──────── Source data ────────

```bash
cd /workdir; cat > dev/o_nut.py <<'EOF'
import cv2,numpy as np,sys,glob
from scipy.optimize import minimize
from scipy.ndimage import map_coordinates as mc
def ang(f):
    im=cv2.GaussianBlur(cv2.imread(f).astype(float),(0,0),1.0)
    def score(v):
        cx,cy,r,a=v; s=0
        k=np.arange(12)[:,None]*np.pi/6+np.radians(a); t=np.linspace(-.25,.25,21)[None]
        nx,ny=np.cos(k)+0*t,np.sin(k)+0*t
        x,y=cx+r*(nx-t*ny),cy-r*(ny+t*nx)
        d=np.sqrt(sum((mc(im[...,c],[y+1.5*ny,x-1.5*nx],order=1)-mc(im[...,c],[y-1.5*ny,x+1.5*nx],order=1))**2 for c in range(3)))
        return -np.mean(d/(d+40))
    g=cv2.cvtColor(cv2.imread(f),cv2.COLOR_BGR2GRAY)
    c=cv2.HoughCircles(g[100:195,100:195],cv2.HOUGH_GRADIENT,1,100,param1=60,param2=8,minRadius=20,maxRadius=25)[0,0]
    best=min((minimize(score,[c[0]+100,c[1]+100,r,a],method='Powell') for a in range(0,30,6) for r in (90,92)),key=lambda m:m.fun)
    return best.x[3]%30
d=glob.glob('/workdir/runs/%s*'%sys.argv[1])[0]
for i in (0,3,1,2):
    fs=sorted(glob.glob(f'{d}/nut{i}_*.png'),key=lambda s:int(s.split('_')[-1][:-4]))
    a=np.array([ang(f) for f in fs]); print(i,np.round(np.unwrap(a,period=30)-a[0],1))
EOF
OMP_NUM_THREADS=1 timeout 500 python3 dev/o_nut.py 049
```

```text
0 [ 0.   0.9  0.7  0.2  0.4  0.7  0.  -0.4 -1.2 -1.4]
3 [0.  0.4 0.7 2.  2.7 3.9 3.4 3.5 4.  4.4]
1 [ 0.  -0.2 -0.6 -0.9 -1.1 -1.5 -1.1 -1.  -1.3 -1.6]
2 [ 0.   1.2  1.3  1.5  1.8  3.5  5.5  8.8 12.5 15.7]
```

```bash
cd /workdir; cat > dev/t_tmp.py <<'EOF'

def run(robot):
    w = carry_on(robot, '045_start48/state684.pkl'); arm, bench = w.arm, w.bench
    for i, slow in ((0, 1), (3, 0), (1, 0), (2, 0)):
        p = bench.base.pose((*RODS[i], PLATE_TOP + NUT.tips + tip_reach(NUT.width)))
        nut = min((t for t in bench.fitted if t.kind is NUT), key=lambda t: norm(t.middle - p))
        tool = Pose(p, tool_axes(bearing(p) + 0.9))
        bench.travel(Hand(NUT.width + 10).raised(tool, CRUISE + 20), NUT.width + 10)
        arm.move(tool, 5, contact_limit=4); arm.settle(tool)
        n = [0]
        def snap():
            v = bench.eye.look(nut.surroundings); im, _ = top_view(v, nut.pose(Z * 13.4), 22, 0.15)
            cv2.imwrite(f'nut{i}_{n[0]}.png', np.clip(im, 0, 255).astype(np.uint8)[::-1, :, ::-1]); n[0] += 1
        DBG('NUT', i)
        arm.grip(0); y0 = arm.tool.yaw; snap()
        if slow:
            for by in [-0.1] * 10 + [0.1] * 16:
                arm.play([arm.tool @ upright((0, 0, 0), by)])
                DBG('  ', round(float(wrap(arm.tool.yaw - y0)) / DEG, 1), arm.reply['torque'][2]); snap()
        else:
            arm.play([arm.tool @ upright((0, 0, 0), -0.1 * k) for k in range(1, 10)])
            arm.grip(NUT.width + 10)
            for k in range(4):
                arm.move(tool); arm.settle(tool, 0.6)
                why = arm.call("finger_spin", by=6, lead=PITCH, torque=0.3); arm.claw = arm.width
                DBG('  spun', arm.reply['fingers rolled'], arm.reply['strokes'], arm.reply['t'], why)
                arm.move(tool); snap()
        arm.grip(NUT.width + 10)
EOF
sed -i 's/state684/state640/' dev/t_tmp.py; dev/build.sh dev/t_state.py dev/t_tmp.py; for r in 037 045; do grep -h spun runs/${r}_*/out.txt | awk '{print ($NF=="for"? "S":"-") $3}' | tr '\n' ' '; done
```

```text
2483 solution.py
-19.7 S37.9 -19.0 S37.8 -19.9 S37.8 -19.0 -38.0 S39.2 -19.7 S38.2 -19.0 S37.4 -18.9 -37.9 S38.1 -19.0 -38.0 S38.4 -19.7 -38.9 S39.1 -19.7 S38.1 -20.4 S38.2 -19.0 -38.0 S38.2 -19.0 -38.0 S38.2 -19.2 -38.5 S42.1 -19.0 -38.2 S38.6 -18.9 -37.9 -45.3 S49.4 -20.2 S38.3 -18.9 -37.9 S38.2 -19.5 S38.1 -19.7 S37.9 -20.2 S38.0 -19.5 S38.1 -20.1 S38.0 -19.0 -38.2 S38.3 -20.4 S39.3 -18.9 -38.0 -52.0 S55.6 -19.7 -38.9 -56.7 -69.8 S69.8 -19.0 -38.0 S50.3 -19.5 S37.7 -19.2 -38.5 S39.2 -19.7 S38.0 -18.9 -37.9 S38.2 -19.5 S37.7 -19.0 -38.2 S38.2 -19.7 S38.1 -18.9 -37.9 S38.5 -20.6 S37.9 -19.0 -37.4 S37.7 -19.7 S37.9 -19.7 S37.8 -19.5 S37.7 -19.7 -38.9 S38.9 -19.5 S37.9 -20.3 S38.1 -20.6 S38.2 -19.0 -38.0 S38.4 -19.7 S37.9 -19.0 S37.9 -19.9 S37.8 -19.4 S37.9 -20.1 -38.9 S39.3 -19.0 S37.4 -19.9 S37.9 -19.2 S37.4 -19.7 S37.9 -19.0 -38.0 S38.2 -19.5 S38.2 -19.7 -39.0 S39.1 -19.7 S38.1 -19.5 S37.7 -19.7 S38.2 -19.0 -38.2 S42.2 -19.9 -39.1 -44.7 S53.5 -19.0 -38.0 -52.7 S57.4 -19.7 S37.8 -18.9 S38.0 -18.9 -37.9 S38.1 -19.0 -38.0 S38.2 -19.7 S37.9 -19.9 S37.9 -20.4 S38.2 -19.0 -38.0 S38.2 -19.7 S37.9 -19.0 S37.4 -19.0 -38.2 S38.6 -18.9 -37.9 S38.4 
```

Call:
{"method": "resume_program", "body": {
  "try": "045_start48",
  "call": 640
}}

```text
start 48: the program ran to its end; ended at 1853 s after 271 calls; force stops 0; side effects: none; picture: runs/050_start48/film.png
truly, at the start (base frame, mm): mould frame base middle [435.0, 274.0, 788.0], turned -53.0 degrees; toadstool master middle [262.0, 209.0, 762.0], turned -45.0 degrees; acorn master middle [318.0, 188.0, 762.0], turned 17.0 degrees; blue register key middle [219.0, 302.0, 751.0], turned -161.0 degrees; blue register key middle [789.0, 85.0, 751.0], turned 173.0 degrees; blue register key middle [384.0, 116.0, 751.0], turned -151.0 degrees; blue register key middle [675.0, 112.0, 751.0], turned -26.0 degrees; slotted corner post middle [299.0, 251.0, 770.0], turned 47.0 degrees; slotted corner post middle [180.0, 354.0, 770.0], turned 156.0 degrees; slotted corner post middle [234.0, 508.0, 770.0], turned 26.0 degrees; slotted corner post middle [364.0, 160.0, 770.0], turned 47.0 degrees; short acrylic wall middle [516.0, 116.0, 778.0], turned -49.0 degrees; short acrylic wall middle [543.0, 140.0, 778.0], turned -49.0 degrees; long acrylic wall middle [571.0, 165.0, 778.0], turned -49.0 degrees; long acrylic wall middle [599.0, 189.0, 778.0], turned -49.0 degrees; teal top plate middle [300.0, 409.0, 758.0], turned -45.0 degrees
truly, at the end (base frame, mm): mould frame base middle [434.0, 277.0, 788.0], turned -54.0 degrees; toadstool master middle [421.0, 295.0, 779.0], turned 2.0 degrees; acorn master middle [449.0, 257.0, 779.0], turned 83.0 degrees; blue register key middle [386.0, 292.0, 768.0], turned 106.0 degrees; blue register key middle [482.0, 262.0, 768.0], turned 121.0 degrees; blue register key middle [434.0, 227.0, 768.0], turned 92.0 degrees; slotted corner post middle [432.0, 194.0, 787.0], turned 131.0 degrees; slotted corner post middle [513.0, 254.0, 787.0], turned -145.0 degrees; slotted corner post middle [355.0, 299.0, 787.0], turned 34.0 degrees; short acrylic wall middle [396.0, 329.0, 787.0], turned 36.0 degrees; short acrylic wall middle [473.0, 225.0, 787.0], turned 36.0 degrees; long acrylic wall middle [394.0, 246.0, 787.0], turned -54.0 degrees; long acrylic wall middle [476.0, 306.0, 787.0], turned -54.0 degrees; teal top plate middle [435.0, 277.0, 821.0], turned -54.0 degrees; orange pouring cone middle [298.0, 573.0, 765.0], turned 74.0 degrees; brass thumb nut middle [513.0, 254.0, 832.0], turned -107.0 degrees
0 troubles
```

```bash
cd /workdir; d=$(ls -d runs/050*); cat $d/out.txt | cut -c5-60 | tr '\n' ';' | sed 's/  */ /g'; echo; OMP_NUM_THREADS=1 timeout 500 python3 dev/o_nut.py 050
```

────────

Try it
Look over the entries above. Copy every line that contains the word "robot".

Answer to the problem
def run(robot):
    w = carry_on(robot, '045_start48/state684.pkl'); arm, bench = w.arm, w.bench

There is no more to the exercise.